Blog Archive

9.28.2009

Movements


TRANSPORTATION

I gained a lot of respect for the art of movement in Ghana. There I realized just because you get on a bus, doesn’t mean you will go anywhere and just because you find a seat, doesn’t mean you will keep it to yourself. I was also humbled by how many things must gracefully align in order to stay alive while in movement.

For my one day trip to Nagasaki I moved myself in various ways. I rode a bike, I took a ferry, I got on a bus, I walked, I got on some cable cars, then I took a different ferry, and then ran I few miles in the dark. I think people take transportation for granted, as a thing that happens in-between real things. But once you start to think of it as a real thing in itself, it becomes truly amazing. I mean, there are so many ways of moving that I did not even touch: motorcycle, swimming, helicopter, sailboat, parachute, rollerblades….and as my friend pointed out in Japan, the electric unicycle. “Traveling” seems to get overshadowed by the act of being somewhere new. And while I felt the need to go somewhere newer and shake off some dust, I was looking forward to the act of flinging myself forward in various ways.
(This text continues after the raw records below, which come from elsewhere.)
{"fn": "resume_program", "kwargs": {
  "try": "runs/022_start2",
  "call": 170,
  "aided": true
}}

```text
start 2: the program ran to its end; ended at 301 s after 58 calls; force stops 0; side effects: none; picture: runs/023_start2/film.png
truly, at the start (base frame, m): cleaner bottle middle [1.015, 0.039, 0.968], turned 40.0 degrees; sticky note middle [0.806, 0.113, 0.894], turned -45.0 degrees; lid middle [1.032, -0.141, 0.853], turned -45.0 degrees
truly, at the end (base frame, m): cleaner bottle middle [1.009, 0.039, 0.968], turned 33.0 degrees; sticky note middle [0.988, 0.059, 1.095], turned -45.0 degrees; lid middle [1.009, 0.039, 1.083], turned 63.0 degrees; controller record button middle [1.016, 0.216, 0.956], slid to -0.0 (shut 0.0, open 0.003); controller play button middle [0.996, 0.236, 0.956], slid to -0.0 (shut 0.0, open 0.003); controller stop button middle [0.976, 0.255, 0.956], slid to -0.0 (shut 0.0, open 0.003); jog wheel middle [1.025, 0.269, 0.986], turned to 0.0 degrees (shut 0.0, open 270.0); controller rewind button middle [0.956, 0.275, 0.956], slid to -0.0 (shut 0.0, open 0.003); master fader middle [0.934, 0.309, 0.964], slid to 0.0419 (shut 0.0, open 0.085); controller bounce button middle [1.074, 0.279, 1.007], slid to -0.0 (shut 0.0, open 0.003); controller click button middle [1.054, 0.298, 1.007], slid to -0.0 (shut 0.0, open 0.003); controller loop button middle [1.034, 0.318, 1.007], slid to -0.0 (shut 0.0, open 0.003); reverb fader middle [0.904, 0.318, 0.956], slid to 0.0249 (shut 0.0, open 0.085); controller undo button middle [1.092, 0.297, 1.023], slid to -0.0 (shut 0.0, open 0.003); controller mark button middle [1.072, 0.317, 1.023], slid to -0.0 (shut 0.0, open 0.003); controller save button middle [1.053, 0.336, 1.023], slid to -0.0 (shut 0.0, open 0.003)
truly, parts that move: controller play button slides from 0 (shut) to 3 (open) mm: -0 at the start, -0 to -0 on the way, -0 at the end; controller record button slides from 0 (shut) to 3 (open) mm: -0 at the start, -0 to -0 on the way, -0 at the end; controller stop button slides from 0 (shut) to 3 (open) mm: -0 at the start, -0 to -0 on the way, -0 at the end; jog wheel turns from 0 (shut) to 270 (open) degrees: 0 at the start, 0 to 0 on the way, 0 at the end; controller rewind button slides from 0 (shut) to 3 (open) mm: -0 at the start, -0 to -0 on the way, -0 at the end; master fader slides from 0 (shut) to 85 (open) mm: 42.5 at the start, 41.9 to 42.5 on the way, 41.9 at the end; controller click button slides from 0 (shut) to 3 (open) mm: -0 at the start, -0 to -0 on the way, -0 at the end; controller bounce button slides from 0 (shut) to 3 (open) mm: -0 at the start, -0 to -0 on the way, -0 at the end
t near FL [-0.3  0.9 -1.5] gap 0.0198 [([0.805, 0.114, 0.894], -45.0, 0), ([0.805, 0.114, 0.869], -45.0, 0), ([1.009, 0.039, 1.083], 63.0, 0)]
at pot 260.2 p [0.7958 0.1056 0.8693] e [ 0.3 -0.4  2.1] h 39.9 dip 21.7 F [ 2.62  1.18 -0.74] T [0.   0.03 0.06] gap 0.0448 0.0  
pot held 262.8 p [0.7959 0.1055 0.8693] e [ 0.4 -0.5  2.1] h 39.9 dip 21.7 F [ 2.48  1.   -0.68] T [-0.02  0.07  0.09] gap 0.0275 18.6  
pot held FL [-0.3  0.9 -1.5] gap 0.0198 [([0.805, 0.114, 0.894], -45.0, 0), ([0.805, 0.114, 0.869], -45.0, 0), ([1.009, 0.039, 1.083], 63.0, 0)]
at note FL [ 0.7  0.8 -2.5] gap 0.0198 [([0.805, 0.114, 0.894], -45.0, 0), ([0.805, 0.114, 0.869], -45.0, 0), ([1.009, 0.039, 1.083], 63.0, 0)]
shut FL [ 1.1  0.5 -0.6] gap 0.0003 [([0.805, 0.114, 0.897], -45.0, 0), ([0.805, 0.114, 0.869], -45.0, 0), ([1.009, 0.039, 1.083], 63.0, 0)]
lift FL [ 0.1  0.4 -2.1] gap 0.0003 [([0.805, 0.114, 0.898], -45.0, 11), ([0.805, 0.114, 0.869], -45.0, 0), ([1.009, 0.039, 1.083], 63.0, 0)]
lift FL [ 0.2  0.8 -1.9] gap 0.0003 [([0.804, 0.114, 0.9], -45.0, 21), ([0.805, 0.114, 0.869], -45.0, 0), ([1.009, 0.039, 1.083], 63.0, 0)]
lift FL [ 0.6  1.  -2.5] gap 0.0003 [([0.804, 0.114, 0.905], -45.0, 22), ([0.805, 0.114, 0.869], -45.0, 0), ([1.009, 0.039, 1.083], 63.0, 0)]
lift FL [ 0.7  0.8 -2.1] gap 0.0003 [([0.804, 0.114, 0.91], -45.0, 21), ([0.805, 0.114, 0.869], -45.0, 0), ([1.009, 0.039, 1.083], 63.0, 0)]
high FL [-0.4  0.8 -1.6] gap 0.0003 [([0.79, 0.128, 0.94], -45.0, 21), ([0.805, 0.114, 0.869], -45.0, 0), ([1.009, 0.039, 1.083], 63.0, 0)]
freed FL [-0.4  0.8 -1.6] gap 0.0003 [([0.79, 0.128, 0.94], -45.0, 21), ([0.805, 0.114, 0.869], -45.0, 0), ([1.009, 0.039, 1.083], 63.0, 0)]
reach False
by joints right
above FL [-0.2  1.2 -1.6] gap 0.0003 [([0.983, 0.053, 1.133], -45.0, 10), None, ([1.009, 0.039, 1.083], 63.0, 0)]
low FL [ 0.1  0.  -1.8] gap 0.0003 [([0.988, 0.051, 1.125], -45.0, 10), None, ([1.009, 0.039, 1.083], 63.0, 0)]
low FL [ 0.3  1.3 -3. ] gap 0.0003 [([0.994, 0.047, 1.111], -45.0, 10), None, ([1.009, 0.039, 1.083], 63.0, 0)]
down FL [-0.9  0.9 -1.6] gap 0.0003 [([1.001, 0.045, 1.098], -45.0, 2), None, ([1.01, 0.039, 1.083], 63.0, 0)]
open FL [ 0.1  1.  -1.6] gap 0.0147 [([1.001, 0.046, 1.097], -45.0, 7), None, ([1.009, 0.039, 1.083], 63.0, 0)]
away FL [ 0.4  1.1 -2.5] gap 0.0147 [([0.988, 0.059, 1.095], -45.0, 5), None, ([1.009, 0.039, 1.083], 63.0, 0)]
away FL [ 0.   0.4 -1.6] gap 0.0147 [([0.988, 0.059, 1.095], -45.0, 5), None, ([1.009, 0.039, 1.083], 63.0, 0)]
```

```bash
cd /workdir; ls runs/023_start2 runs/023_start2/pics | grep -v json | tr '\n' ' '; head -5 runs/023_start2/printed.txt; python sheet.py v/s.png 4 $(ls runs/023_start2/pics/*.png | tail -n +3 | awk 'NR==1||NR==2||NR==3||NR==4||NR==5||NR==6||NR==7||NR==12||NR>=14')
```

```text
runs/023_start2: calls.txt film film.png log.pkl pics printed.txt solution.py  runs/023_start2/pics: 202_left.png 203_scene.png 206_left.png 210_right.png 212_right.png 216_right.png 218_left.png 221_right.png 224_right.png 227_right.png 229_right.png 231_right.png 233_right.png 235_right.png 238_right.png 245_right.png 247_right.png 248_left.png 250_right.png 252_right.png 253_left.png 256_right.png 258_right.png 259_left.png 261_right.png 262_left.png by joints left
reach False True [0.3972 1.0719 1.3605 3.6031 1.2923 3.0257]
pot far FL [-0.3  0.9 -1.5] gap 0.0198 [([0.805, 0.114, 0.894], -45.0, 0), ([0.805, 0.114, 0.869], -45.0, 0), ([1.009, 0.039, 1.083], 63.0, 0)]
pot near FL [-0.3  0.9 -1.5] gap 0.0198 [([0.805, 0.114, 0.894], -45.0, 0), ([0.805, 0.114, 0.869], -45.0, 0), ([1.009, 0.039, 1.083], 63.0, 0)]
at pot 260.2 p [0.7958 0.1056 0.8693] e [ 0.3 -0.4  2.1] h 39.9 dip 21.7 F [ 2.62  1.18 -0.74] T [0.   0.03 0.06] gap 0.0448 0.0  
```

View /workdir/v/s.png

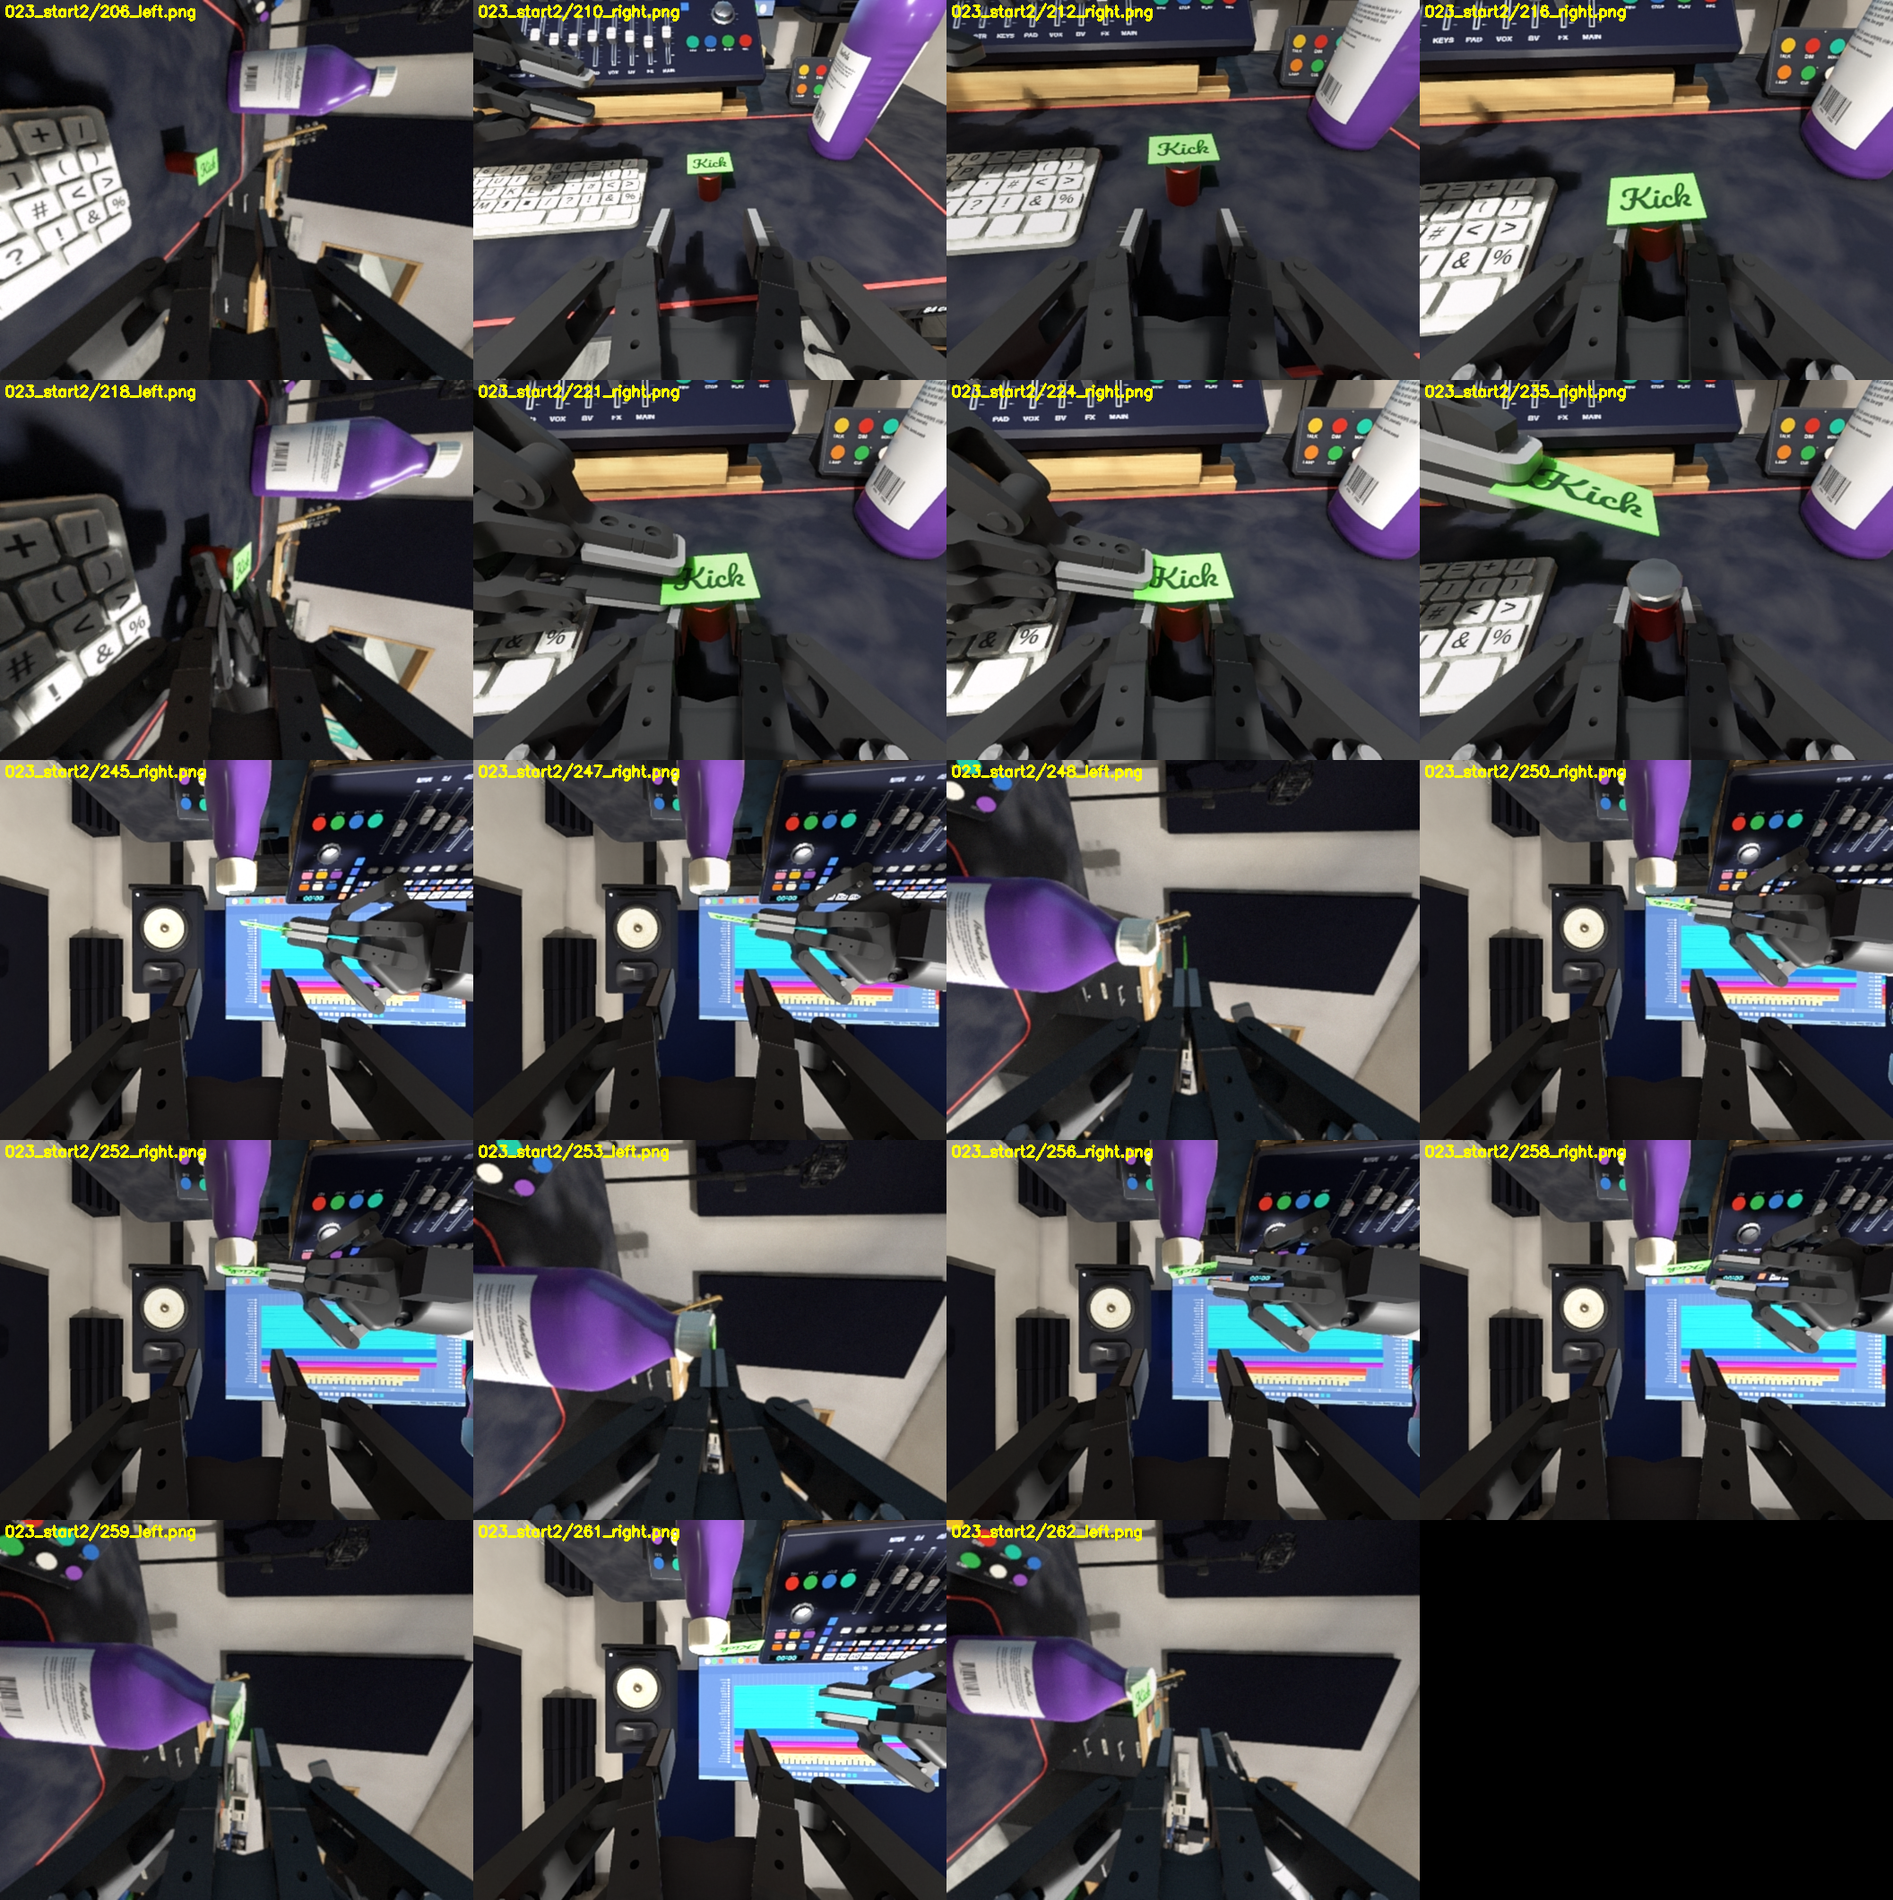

I decided I would attempt to get myself to Seoul, Korea.

The highlights of Korean transport were hitch hiking with some female monks in their sedan and being the only person on a cruise liner deck at night leaving Busan harbor. (Dance party ensued of course) I felt incredibly lucky to be moving in these ways. I was neither here nor there, and there is something liberating about slipping through those cracks in space.

MEDITATION

During my days as a Buddist monk in the ancient city of Gyeonju I came to understand a different type of movement – movement of the mind and soul.